Ситуационное управление есть попытка решить этот кризис апробированным способом: выходом в следующий рефлексивный слой, созданием механизма управления над полем возможных проектных решений (управление проектностью, управление проектными балансами), интегрирование проектов в единую целевую рамку.

Здесь необходимо иметь в виду, что полной аналогии между сценированием и проектированием нет. Во-первых, следующий шаг невозможен: по теореме о метаоператорах метаоператор над полем метаоператоров есть метаоператор (сюжет в пространстве сюжетов есть сюжет)[81]. Во-вторых, сценирование заключает в себя не только искусственные сконструированные проекты, но и естественные тренды – сценарий в отличие от проекта представляет собой дуальный объект. В-третьих, сценарий более субъективен, нежели проект.

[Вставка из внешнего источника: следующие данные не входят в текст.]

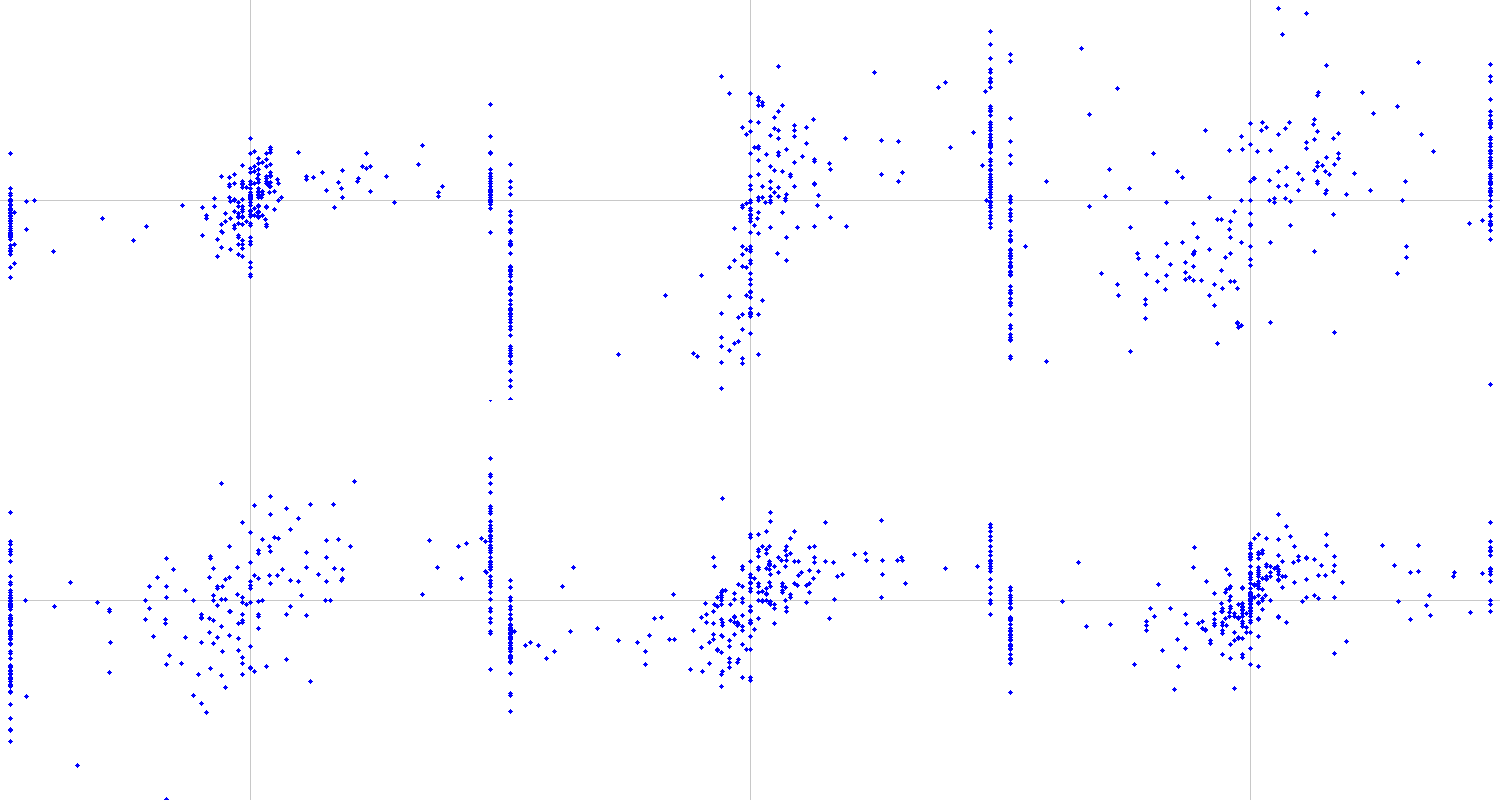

В отличие от проектного мышления, лежащего в плоскости классических представлений о Реальности (коммутирующие алгебры, формальная траектория развития, динамическая задача в формулировке Коши), сценарное мышление имеет квантовую природу (некоммутирующие алгебры, пространство траекторий и интеграл по траекториям, динамическая задача в формулировке Шредингера, соотношение неопределенности).

Тем не менее как проектное мышление подразумевает оргпроект и возврат в директивное пространство, так и сценарное мышление требует оргсценария и возврата в проектное пространство.

Формально различные сценарии следует рассматривать как альтернативные версии истории[82], из которых одна выделена тем, что именно с этой версией отождествляет себя Пользователь[83]. Таким образом, хотя ситуационный подход заключается в создании матрицы сценариев, такая матрица не является вполне симметричной. Среди многих сценариев выделяется один Базовый, который Пользователь желает претворить в текущую Реальность.

Не следует считать, что концепция Базового сценария является отказом от метода сценирования в пользу проектной логики. Прежде всего альтернативные сценарии оказывают влияние на Базовый (причем не только в критических «точках ветвления», но и в пределах всего исторического континуума: альтернативная Реальность стремится стать текущей). Далее, логика мышления отнюдь не возвращается к классической – сценирование подразумевает квантовую природу истории. Наконец, управленческое действие заключается не в проектировании (упаковке группы директивных решений в проект), а в выстраивании сюжета (упаковке группы проектов в сценарий).

Отметим, что сценарий сам по себе не конструктивен. Он лишь демонстрирует некоторые потенциальные возможности ситуации и может восприниматься как сложная рефлективная игра над полем исторических вероятностей.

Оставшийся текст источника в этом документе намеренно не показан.